A fuller treatment of the foundation of realism would take account of more concrete considerations as well, such as the demands of practical reason, the convictions of mankind, the assumptions on which men conduct human affairs, etc. Doubtless, there is something to be said for arguments woven around these elements of human experience, since practical life does indeed presuppose and point to the truth of realism. But they could never be a substitute for the direct evidence supplied in judgment, where, by reflection, the mind is granted an immediate awareness of the realism of its speculative knowledge. This is the knowledge (rather than that of the practical order) through which the fundamental conformity of thought with being is most verily apprehended. Thus, whether in metaphysics proper or in the theory of knowledge, the starting point is not in the order of action but in the reflective grasp of being, a grasp that occurs in judgment.


Footnotes

17 Meditations, VI; for bibliographical details, see note 3 of present chapter.

18 Namely Essai d'une étude critique de la connaissance; for publisher, etc. see note 11 of present chapter. A more recent and equally notable study of judgment is Hoenen, Peter H. J., Reality and Judgment According to St. Thomas; trans. from the French by Henry F. Tiblier (Chicago: Henry Regnery Co., 1952. Library of Living Catholic Thought).

19 OP. cit. (note 18), p. 43. Translation mine. - [Tr.]

20 Op. cit. p. 51. Translation mine. - [Tr.]

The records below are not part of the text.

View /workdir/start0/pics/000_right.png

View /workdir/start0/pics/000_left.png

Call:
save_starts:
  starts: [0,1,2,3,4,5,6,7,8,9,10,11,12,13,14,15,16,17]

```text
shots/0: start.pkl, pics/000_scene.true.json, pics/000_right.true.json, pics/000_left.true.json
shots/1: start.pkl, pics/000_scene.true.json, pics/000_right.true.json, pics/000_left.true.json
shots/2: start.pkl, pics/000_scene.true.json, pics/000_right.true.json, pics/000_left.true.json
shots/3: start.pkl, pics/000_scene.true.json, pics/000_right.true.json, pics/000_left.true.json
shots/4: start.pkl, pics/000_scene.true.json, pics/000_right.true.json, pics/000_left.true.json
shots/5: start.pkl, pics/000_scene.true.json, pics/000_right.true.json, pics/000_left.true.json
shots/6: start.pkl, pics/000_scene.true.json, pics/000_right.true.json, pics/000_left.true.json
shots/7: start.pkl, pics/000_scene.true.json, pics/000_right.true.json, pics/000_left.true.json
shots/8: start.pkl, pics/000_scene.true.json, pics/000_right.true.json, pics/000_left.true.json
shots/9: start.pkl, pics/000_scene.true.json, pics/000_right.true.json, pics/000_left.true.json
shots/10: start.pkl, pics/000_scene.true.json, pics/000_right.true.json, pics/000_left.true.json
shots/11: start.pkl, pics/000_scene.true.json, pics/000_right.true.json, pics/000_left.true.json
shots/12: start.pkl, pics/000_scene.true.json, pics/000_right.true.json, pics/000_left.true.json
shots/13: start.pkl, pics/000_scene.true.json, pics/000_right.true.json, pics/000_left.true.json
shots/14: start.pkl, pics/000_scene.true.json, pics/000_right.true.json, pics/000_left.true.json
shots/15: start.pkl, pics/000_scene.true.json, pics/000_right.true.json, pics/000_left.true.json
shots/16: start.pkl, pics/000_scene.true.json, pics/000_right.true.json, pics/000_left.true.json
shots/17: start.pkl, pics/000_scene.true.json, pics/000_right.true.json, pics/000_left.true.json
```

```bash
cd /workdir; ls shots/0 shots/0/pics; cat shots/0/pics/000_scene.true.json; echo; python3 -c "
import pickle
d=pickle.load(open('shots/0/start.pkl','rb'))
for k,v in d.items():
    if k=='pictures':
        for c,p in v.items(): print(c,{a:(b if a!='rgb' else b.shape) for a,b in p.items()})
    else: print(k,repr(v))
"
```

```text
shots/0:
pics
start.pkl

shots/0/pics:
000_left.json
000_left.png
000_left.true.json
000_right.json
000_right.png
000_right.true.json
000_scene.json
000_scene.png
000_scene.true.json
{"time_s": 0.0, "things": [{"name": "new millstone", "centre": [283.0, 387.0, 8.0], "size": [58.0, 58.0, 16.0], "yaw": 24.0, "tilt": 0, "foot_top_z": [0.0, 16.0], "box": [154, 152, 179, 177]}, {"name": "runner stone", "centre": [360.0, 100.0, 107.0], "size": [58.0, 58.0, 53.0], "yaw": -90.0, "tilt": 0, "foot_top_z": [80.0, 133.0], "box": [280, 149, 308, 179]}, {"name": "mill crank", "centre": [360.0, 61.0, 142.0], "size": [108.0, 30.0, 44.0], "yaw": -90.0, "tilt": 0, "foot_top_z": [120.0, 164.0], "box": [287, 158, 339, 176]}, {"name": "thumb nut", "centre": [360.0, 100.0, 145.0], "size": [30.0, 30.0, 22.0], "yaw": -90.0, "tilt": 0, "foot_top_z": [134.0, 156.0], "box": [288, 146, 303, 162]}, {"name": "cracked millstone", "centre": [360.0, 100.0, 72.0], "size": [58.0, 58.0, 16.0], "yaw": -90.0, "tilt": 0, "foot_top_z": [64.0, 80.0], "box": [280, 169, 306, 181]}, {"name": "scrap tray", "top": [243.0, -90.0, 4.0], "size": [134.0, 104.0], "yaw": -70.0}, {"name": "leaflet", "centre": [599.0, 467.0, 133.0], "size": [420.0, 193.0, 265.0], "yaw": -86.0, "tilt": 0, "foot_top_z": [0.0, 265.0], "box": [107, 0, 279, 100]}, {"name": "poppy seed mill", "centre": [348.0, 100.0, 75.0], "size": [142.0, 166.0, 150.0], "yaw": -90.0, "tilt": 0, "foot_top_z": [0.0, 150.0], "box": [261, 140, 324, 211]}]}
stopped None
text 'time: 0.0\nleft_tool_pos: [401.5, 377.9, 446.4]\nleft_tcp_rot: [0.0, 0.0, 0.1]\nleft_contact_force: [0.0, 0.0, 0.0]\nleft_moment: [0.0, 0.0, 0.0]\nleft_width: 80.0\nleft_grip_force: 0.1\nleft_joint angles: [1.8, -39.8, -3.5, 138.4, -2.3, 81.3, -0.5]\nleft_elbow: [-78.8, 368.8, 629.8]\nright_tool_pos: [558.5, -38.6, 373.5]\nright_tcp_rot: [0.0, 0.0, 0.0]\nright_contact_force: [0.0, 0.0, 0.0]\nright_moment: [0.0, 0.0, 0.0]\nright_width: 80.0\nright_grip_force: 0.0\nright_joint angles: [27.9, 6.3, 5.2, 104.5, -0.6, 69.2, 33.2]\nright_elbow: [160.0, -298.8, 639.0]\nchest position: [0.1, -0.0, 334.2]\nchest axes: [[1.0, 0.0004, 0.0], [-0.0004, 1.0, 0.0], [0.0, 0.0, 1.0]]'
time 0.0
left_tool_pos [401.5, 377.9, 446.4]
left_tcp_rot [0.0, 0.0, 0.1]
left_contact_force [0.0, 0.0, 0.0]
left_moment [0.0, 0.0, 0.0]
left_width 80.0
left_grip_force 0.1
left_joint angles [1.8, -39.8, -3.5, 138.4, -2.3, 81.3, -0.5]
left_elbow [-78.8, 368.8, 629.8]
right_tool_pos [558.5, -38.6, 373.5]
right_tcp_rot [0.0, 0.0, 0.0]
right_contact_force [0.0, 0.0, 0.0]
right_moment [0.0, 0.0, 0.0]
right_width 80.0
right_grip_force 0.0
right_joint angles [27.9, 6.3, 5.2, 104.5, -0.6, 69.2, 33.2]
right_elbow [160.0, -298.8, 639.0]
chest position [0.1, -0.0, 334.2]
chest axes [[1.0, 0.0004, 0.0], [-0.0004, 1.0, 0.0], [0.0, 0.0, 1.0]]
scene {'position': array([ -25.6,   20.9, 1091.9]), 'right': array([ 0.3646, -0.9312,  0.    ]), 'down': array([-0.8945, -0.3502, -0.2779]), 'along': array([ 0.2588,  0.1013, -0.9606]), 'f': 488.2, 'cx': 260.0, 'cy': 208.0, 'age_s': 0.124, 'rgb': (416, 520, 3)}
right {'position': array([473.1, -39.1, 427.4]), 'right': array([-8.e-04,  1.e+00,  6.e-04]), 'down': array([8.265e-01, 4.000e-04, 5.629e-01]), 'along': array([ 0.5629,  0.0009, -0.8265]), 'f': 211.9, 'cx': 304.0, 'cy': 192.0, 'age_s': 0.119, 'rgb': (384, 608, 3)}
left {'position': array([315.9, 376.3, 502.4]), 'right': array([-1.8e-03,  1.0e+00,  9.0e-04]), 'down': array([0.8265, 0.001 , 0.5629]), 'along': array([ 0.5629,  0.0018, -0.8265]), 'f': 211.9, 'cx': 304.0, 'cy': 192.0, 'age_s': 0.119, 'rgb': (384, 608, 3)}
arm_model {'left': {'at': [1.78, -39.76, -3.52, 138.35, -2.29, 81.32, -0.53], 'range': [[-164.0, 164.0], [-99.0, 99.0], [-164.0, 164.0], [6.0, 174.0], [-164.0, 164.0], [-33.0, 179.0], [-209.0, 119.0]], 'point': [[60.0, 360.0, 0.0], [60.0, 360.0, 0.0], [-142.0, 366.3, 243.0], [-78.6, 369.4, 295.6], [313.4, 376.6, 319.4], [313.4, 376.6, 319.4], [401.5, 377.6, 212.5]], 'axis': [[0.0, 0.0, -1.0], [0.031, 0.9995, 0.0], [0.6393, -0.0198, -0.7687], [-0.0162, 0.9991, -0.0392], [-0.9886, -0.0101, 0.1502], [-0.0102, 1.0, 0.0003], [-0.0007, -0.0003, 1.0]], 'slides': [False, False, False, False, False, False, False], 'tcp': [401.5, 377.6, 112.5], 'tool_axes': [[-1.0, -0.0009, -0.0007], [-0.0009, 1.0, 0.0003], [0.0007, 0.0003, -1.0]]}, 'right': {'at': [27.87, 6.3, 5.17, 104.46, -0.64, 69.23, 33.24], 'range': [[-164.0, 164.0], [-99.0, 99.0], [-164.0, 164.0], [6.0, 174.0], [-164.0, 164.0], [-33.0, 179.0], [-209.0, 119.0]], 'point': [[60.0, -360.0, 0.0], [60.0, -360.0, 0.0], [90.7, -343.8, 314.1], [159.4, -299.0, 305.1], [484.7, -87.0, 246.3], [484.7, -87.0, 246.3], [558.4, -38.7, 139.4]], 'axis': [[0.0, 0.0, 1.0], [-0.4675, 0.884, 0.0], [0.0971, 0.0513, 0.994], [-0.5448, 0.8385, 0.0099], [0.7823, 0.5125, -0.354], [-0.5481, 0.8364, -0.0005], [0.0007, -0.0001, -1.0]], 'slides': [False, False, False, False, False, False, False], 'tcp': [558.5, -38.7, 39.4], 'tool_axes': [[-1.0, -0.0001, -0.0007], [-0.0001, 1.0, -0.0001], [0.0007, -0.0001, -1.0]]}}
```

21 It would, of course, be a gross misreading of the author to go from "being is not what is known" to the completely erroneous conversion "what is known is not being." The qualifying words in the most formal sense are therefore all-important. To say that being in the formal sense is not what is known is simply to say that "to be known" is not the definition of being; else, things would not exist unless or except when they are known, and to know them would be equivalent to causing or creating them - a state of affairs which, with some elucidations, is true of the divine mind alone. Hence the author's charge in the fore part of the chapter that absolute idealists, who claim the mind creates its object, arrogate to themselves the mode of knowledge prerogative of the Deity. - [Tr.]